Mael, sabiendo lo mucho que me cuesta darle voz a mis sentimientos, recibe mi respuesta de buen agrado. Comienzo a andar de espaldas para permitir que pase hasta que choco con alguien.

—¿Pero qué demonios, Richie?

Al ver que ni se ha inmutado, le rodeo para verle la cara y le encuentro paralizado y con los ojos abiertos mirando hacia la terraza donde Karina se encuentra charlando entre risas por teléfono. Mael llega hasta mi posición para observar también a su amigo.

—Richie, ¿estás bien? —le digo pasando una mano por delante de su cara para ver si reacciona. Pero nada, ni parpadea.

—Me miró e hice ching —dice, entonces, medio temblando.

—¿Eh?

—Hice ching —repite esta vez más lento sin poder separar los ojos de Karina.

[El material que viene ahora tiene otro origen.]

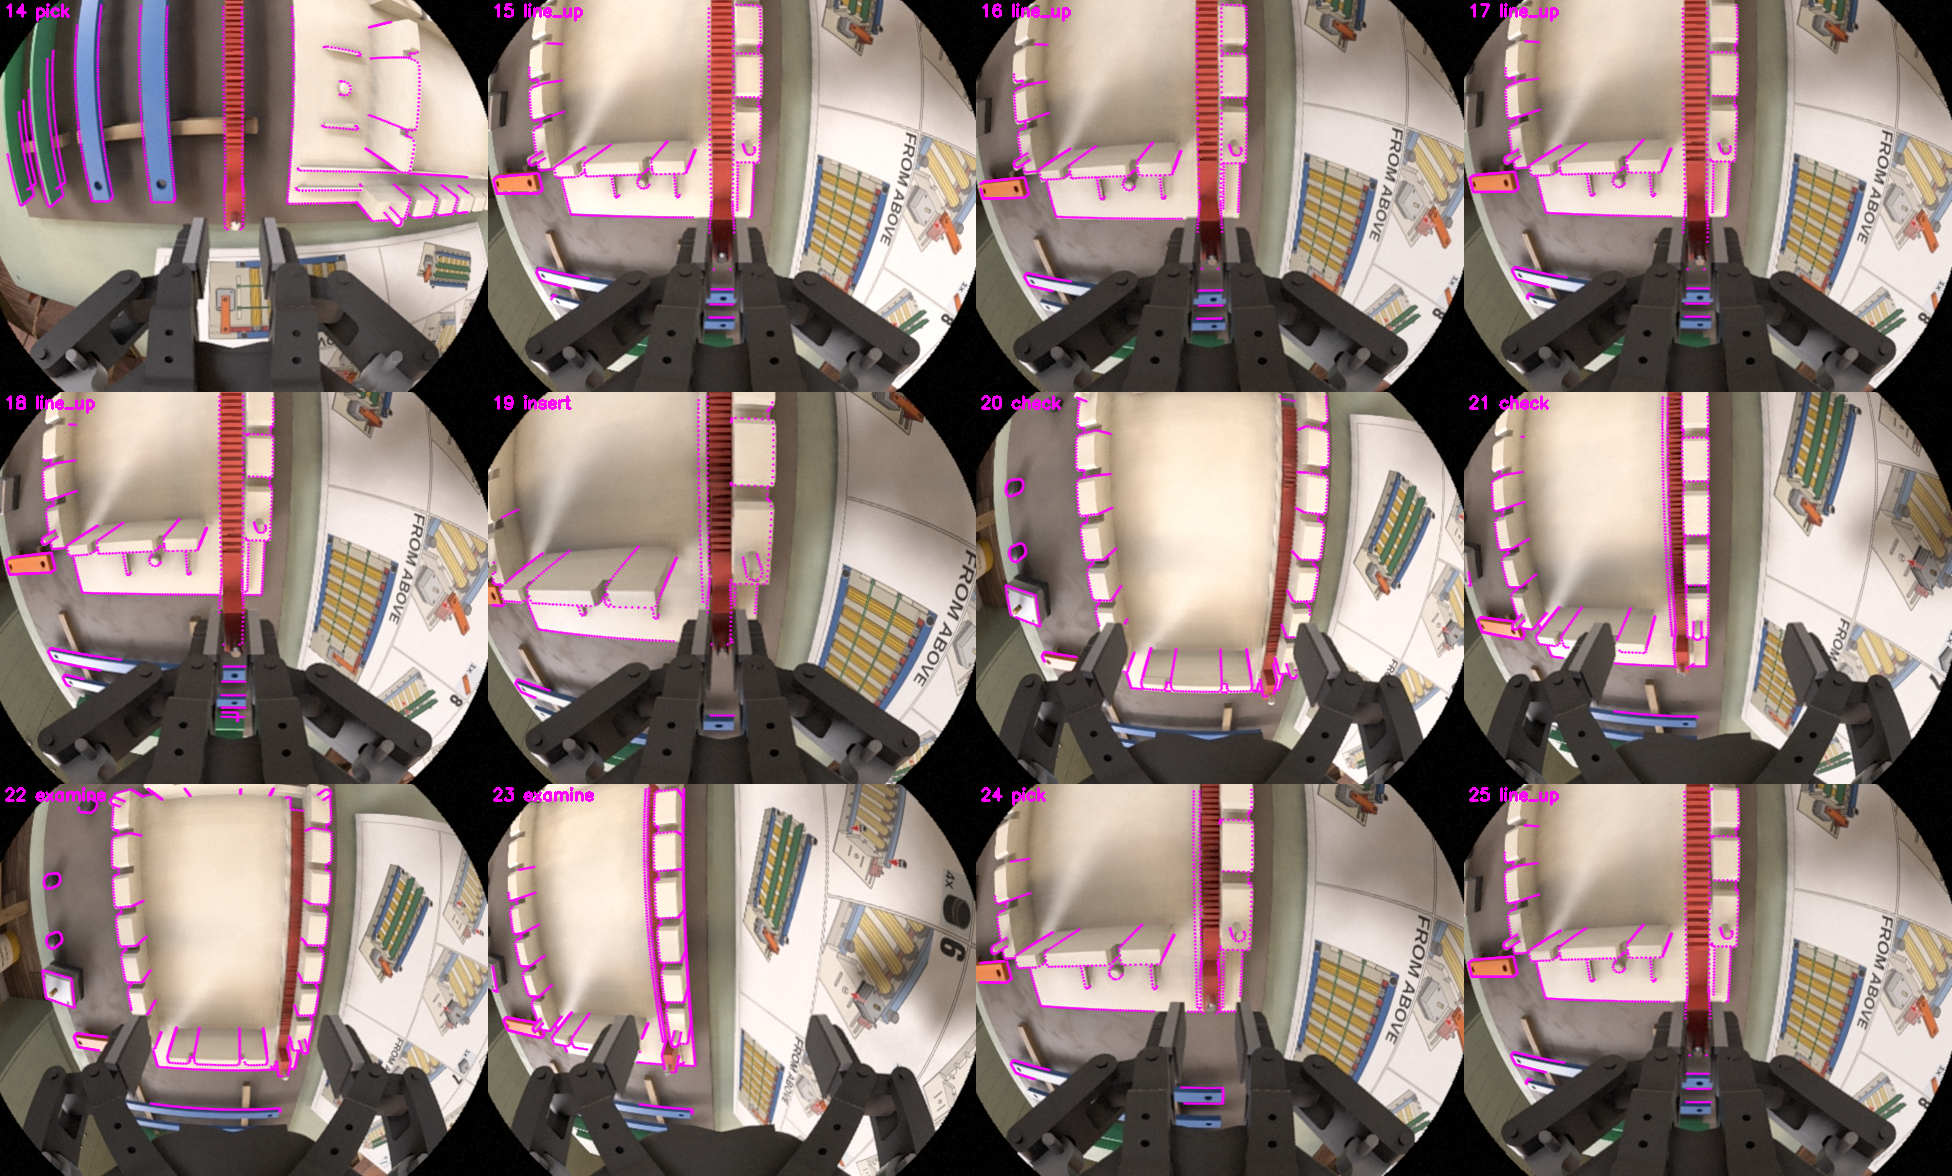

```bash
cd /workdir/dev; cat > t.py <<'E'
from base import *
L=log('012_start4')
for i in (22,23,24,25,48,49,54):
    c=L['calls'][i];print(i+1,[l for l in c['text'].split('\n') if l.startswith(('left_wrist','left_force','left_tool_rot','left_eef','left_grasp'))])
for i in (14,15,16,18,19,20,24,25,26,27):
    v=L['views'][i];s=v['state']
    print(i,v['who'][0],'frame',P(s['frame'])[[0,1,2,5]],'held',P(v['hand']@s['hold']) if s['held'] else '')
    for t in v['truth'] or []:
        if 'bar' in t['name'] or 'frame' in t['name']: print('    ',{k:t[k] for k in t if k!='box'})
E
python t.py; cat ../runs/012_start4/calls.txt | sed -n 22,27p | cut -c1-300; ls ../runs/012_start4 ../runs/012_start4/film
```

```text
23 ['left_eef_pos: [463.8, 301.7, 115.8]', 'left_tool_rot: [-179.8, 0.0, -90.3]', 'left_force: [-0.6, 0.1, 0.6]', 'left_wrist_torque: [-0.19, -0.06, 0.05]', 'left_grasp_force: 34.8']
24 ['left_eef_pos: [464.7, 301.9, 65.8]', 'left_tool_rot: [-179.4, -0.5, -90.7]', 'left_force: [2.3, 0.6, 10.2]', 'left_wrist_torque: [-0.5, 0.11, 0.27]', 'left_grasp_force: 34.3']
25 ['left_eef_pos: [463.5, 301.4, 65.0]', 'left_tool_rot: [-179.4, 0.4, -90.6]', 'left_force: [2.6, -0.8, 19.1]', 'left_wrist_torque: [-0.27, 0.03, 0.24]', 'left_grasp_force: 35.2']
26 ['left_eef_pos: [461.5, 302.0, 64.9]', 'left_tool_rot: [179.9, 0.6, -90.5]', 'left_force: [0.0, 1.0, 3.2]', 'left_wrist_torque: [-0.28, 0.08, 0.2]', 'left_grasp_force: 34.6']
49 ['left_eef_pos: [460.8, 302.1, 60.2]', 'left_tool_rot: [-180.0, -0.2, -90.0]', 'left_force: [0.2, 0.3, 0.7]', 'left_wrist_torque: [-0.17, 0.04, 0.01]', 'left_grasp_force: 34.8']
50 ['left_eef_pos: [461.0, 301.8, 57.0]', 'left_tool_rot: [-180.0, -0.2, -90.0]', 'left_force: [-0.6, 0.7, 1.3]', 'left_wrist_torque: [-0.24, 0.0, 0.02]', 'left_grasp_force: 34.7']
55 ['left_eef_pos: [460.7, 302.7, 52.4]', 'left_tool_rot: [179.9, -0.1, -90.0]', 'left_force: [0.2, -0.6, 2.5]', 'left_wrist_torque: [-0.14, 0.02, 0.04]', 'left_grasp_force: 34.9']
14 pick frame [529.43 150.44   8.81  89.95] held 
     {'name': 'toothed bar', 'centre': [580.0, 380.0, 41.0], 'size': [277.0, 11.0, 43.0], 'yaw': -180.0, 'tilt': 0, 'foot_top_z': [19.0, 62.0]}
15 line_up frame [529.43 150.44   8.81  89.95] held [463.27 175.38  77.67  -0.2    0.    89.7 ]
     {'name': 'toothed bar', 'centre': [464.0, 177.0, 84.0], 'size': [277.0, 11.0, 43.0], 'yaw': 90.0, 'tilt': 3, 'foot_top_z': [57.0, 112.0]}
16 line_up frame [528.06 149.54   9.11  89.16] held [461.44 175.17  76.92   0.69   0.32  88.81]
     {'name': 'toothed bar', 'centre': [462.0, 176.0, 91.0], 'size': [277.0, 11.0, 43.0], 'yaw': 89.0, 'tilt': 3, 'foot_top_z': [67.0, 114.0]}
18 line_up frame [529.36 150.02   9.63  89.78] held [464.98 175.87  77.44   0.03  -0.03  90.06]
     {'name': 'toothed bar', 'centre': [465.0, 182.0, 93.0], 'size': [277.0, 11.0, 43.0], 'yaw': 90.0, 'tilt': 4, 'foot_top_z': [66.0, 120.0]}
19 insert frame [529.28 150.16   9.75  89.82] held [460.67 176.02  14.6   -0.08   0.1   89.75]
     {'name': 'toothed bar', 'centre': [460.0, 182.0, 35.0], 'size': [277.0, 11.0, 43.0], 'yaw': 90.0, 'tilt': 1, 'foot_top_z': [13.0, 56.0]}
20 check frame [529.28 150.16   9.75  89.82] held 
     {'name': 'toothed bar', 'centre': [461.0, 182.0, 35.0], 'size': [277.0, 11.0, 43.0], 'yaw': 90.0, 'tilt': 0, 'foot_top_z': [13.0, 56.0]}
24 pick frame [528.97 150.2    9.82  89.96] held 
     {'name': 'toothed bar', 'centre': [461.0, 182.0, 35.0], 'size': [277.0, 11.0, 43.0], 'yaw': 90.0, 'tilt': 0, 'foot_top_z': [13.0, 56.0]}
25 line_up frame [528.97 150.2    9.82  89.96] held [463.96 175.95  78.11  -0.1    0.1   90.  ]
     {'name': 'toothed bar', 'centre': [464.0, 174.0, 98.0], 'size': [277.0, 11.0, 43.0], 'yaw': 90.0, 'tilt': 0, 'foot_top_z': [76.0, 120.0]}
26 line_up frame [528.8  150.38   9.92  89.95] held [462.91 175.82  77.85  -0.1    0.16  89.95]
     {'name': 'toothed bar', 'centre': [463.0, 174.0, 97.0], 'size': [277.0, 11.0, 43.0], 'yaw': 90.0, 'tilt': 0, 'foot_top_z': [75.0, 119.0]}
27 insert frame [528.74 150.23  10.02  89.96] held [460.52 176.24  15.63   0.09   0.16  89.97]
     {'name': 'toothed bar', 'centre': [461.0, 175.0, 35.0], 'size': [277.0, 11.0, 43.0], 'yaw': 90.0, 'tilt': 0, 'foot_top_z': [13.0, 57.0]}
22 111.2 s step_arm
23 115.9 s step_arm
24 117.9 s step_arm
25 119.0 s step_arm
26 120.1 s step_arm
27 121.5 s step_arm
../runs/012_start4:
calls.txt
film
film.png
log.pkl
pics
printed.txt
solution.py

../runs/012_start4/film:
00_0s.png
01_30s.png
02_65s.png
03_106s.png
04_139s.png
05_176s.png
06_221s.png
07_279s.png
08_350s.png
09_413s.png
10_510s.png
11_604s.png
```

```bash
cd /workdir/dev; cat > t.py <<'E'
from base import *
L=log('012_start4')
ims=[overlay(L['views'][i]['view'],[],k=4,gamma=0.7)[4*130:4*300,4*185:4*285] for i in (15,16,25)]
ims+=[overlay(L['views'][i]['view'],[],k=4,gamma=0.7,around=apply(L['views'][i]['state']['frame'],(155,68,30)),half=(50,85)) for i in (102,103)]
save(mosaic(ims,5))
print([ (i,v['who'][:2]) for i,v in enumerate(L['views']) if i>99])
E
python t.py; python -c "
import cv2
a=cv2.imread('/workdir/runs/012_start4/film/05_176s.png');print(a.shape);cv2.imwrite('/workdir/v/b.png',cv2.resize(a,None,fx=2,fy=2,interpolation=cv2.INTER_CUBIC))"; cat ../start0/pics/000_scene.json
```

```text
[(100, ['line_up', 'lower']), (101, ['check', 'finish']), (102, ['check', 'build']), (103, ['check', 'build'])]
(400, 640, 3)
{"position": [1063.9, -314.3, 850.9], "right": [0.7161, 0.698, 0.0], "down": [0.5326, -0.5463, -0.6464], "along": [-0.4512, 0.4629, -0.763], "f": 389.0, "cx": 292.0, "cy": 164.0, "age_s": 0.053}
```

—¿Qué dice, qué le pasa? —susurro en dirección a Mael.

—¿No has visto la película de Hotel Transylvania? —pregunta de lo más tranquilo y niego con la cabeza—. La vimos en el avión de regreso a Londres. Cuando la veas, lo entenderás.

—¿En serio, Mael? —Me cruzo de brazos.

Mael apoya sus manos sobre mis antebrazos y los separa para coger mis manos. Se acerca hasta mi oído y susurra:

—Te daré una pista: tú eres mi ching.

Cuando se separa y sus ojos encuentran los míos, veo admiración y fascinación, veo lujuria y pasión combinadas con la adoración, veo emoción y motivación.

Y, entonces, lo entiendo.

Porque no tengo ni la más remota idea de qué es exactamente lo que predijeron las cartas, pero lo que sí tengo más claro que el agua es que Mael también es mi ching.